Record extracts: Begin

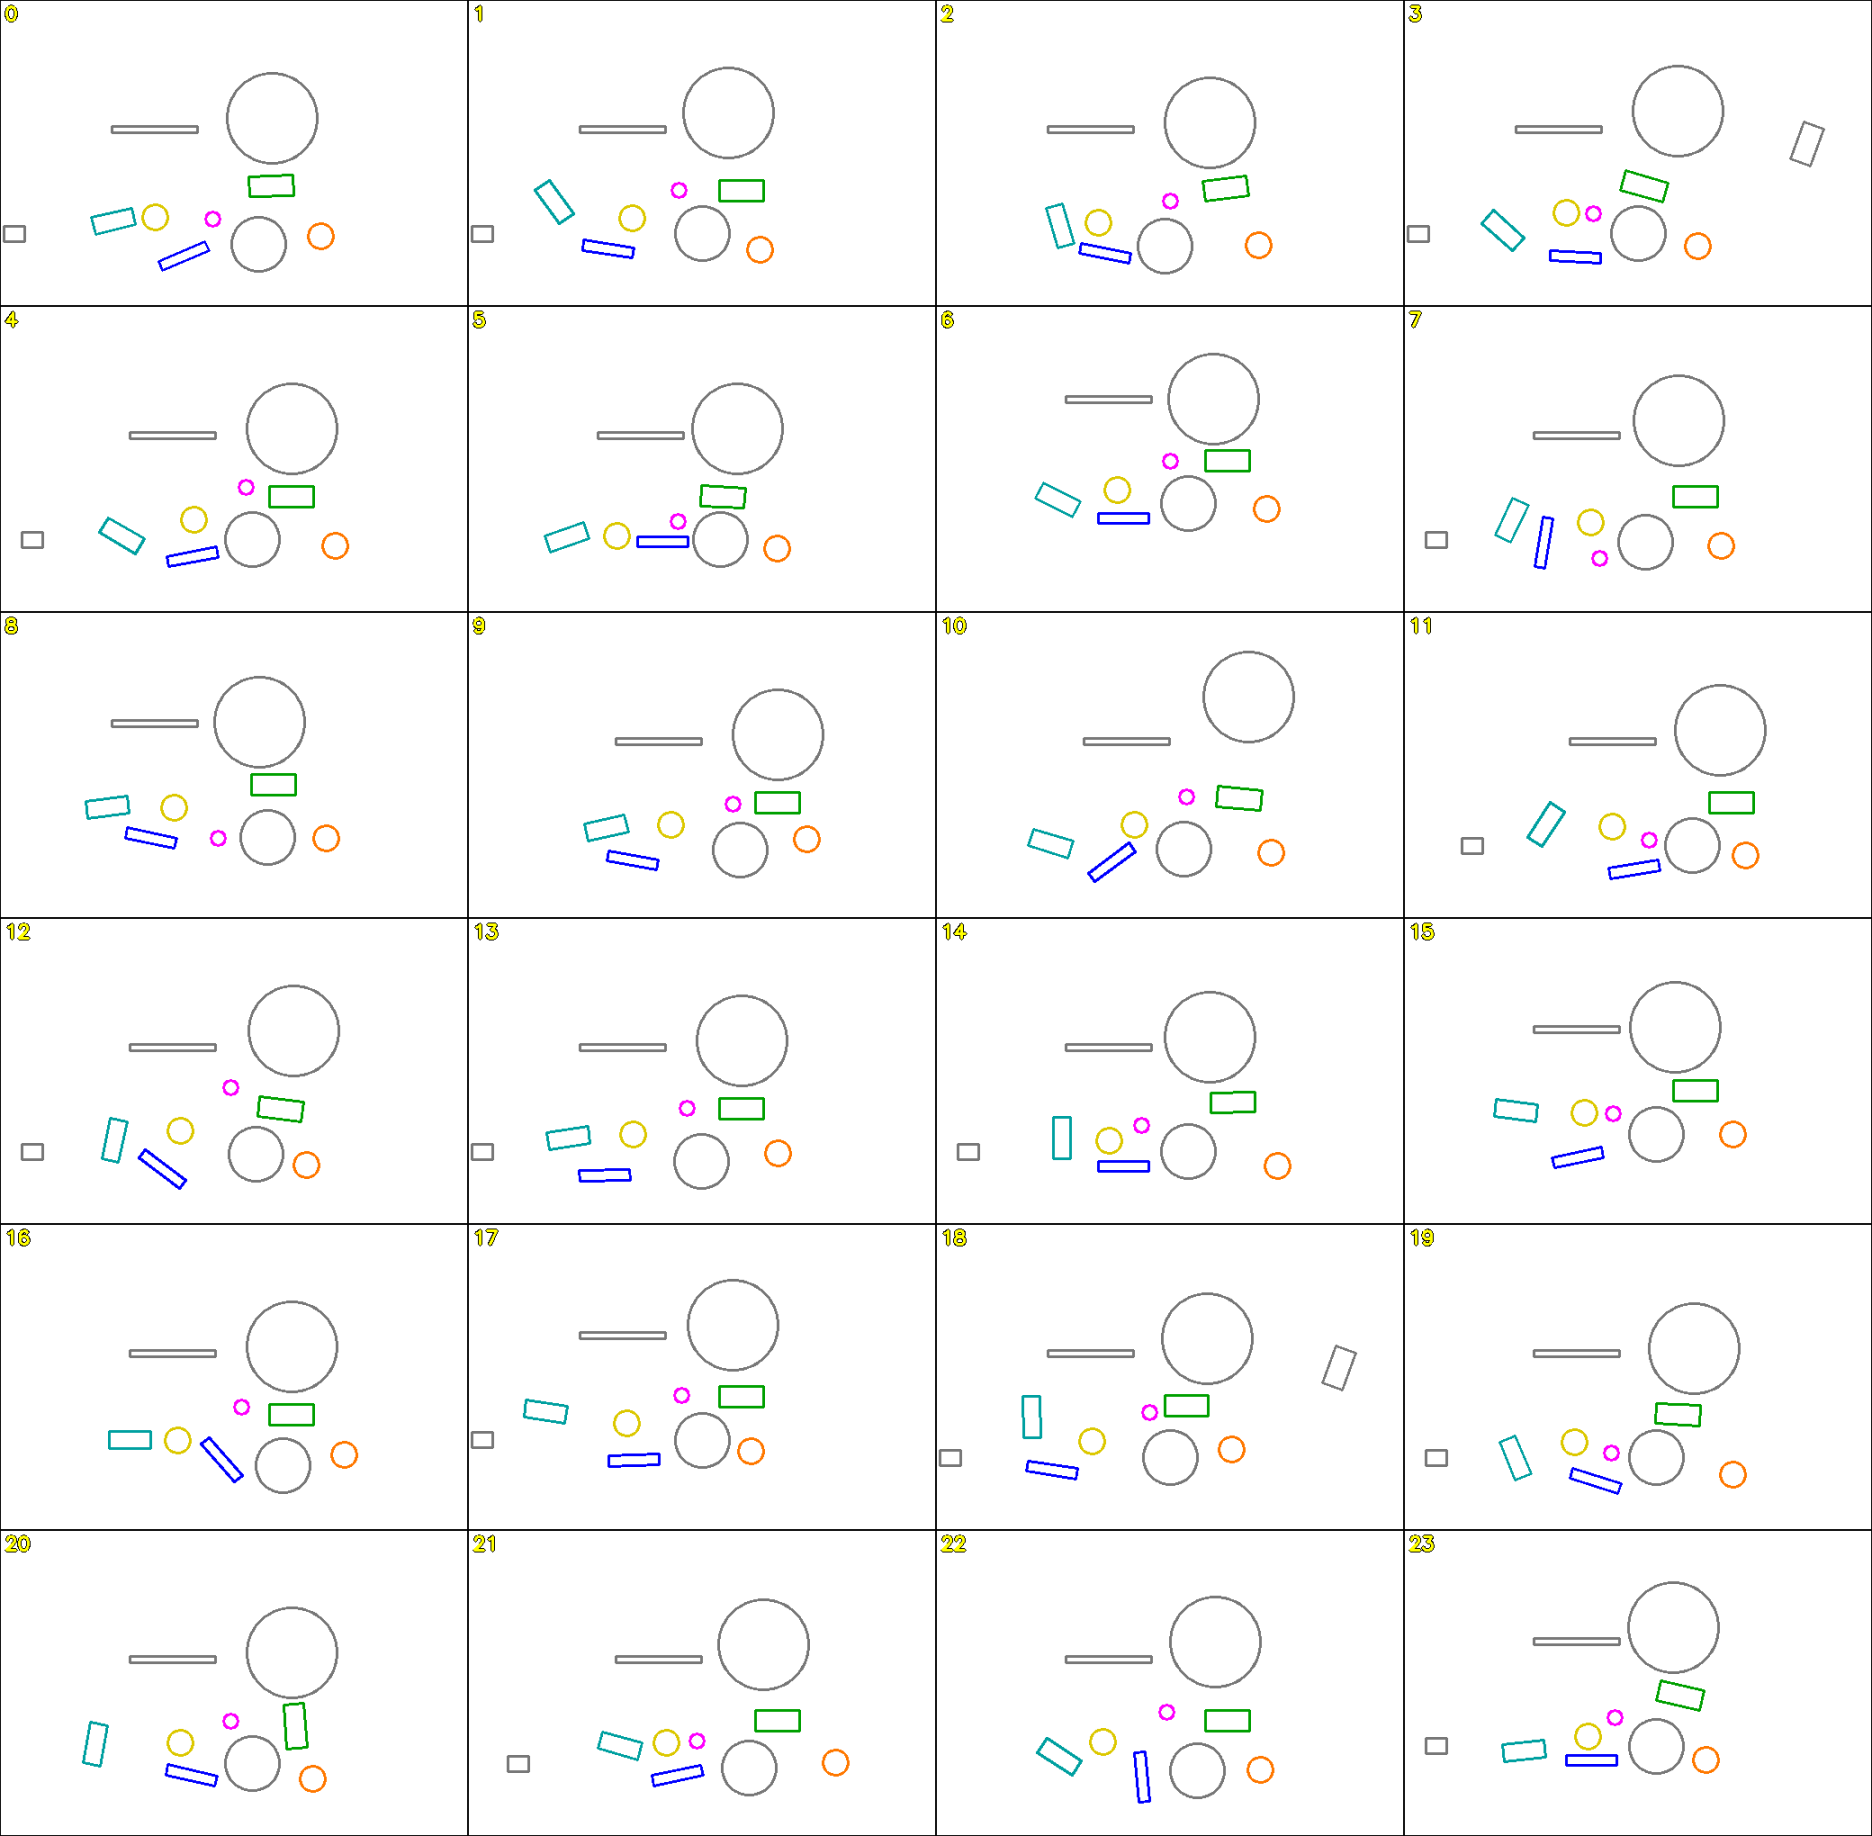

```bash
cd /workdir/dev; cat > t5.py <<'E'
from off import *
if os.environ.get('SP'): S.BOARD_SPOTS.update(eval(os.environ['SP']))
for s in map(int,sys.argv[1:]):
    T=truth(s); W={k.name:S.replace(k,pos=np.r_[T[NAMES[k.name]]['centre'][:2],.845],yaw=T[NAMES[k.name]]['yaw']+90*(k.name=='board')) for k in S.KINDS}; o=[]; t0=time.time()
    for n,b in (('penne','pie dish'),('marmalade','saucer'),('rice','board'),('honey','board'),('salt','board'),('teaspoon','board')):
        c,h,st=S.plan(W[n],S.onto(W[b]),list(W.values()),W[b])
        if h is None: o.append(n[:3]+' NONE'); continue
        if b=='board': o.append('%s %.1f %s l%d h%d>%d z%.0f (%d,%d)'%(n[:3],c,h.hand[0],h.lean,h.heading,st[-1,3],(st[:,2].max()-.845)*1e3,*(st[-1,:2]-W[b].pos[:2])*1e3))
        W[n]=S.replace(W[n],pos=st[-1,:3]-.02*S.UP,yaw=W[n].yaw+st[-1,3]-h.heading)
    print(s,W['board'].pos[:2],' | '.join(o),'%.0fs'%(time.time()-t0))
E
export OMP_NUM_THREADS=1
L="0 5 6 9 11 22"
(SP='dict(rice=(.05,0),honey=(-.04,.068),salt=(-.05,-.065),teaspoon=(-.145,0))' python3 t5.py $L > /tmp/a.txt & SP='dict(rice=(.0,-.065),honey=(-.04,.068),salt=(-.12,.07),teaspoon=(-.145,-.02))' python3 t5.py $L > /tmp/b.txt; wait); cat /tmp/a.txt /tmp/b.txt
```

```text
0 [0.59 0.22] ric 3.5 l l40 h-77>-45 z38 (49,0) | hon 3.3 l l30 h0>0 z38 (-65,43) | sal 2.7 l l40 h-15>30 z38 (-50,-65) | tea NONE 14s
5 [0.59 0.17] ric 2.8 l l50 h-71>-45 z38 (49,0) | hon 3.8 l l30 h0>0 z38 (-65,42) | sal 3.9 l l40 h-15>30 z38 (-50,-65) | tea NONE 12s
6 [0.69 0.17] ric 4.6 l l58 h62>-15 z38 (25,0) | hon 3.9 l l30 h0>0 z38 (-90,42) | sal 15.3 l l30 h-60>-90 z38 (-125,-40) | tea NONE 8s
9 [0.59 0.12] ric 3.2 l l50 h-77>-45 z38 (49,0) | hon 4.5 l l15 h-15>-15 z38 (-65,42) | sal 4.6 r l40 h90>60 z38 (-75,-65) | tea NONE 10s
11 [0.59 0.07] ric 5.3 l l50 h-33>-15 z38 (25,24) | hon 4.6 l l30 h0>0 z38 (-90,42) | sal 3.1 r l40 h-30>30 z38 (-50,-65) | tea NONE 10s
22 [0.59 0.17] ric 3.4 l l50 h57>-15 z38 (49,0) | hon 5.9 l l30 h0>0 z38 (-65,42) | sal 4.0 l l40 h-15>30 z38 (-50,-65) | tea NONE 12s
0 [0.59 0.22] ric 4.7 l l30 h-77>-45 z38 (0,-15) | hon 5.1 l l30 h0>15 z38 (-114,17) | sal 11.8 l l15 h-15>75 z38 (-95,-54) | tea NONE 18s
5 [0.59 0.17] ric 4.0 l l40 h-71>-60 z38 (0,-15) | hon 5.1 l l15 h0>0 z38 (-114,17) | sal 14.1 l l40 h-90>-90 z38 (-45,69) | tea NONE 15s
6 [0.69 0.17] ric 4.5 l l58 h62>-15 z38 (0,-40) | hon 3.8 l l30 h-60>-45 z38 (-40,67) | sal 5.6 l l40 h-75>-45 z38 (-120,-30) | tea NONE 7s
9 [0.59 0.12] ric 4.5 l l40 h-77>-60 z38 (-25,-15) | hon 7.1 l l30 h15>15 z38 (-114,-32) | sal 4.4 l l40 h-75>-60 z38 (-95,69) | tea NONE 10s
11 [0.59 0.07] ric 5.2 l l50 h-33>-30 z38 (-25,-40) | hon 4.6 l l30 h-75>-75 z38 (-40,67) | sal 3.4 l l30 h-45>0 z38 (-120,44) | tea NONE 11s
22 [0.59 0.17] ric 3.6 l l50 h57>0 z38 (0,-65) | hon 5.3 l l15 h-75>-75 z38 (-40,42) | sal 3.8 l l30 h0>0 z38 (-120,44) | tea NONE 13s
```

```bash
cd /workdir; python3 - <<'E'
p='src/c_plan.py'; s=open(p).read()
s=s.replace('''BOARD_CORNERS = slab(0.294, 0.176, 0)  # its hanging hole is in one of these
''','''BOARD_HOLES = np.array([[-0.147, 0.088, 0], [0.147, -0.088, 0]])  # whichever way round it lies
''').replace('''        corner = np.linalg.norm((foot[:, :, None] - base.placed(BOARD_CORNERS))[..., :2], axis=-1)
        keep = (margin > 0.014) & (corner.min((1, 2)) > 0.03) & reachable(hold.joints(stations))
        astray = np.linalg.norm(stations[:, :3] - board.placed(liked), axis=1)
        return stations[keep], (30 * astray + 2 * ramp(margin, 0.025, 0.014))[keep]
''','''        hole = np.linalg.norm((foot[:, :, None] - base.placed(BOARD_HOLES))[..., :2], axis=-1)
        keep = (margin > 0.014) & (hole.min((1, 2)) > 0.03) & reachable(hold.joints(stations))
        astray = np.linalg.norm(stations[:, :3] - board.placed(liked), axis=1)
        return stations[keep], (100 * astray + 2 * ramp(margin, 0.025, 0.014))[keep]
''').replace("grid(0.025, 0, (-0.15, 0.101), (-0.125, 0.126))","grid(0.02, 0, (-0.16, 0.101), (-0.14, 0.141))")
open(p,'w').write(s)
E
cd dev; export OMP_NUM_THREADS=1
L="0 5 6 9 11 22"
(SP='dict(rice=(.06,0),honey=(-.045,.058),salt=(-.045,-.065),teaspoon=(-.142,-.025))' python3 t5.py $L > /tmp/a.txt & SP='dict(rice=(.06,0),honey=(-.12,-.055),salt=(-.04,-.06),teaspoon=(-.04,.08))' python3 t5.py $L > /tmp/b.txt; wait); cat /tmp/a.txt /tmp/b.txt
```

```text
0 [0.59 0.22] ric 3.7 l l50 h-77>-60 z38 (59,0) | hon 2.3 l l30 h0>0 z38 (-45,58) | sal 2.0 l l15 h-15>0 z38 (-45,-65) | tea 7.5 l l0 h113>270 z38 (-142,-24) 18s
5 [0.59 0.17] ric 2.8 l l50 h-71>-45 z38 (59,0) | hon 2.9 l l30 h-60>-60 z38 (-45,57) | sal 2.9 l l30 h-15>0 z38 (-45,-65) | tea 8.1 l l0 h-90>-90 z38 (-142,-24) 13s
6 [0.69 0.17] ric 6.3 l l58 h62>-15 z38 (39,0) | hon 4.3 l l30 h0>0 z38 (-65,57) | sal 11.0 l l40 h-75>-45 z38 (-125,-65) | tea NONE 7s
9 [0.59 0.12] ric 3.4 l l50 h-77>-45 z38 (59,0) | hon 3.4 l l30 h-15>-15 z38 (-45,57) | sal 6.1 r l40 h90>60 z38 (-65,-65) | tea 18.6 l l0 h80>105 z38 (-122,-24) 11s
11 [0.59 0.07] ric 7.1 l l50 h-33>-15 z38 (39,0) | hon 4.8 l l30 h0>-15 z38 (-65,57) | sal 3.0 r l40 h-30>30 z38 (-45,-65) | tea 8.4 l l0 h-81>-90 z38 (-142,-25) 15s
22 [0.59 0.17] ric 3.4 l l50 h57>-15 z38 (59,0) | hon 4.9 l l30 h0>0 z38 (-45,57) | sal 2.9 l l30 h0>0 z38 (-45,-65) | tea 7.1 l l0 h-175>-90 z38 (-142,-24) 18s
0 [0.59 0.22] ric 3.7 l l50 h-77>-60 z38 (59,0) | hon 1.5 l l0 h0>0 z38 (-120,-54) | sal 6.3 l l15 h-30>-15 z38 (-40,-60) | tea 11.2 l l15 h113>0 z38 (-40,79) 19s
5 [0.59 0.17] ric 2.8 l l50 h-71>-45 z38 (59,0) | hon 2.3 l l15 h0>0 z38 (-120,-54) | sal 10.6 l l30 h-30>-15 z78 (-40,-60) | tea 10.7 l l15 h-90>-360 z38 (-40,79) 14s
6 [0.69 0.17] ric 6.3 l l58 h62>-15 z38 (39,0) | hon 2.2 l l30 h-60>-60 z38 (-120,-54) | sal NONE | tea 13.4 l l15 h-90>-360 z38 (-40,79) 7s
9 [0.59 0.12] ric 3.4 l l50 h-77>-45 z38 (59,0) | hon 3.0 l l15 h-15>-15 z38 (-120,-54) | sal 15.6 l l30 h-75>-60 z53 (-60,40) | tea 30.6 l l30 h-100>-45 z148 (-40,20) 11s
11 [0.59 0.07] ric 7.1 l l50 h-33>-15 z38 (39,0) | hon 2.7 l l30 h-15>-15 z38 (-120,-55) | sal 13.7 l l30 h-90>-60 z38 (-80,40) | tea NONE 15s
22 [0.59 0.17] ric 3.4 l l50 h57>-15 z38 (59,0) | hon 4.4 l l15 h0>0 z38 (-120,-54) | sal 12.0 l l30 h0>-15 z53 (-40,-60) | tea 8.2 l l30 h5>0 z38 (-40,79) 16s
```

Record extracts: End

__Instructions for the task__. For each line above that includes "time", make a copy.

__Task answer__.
    T=truth(s); W={k.name:S.replace(k,pos=np.r_[T[NAMES[k.name]]['centre'][:2],.845],yaw=T[NAMES[k.name]]['yaw']+90*(k.name=='board')) for k in S.KINDS}; o=[]; t0=time.time()
    print(s,W['board'].pos[:2],' | '.join(o),'%.0fs'%(time.time()-t0))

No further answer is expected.